Он бы с удовольствием передал школьный сад в другие руки потому, что для него эта работа стала слишком тяжелой. Но юная учительница-практикантка едва ли разбирается в цветах и овощах, поэтому Коссак вынужден сам заботиться о школьном саде, хотя ему приходится совсем не сладко.

Роберт Розен приложил ухо к одному из ульев, чтобы удостовериться, что пчелы Коссака все еще жужжат.

— Они ждут цветения вишни, — разъяснил Коссак. — После вишни придет черед лип, а затем появится и клевер. Липовая аллея, ведущая к господскому дому, превратится в праздничную лужайку для моих пчел.

Он поведал историю о владельце поместья, который много лет назад сказал ему, свесившись с лошади, что этот мед принадлежит ему, так как собирается с его лип. На это Коссак ответил, что тот должен тогда послать своих служанок к этим деревьям, чтобы те срывали цветущие бутоны и получали из них мед. Тогда помещик засмеялся и ускакал прочь.
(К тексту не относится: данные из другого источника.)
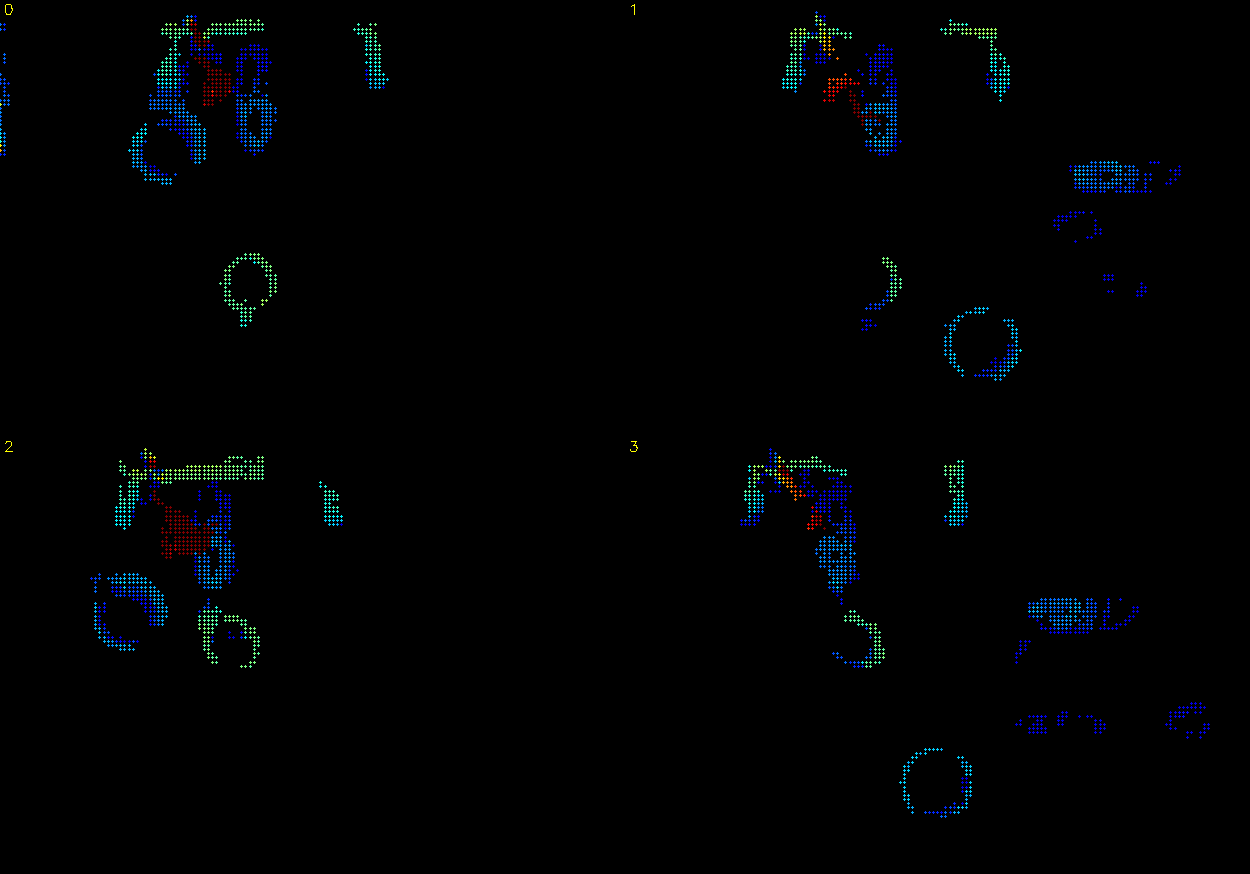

Позднее выяснилось, что Коссак каждый раз, получив липовый мед, отсылал одного из школьников к господскому дому, и тот отдавал литр этого нектара за аллею и старые липы.

— Твоя свадьба должна была бы состояться на шесть недель позже, — сказал Коссак. Летом я мог бы угостить тебя молодым медом.

Они углубились в разговоры о жизни домашних пчел. Коссак разъяснял смысл и пользу трутней. Он характеризовал рабочих пчел, как рабынь, которых держит у себя пчелиная матка, чтобы вести праздную жизнь со своим трутнем, что, впрочем, случается и у людей. Не было еще такого случая, чтобы пчелы воевали между собой. Даже если у них имелось мало корма, они довольствовались нектаром, который им давала природа, и не разоряли другие пчелиные ульи. Пчелам можно простить то, что они иногда жалят. Им не остается ничего другого делать, это их врожденный инстинкт, в случае угрозы они должны жалить и умирать.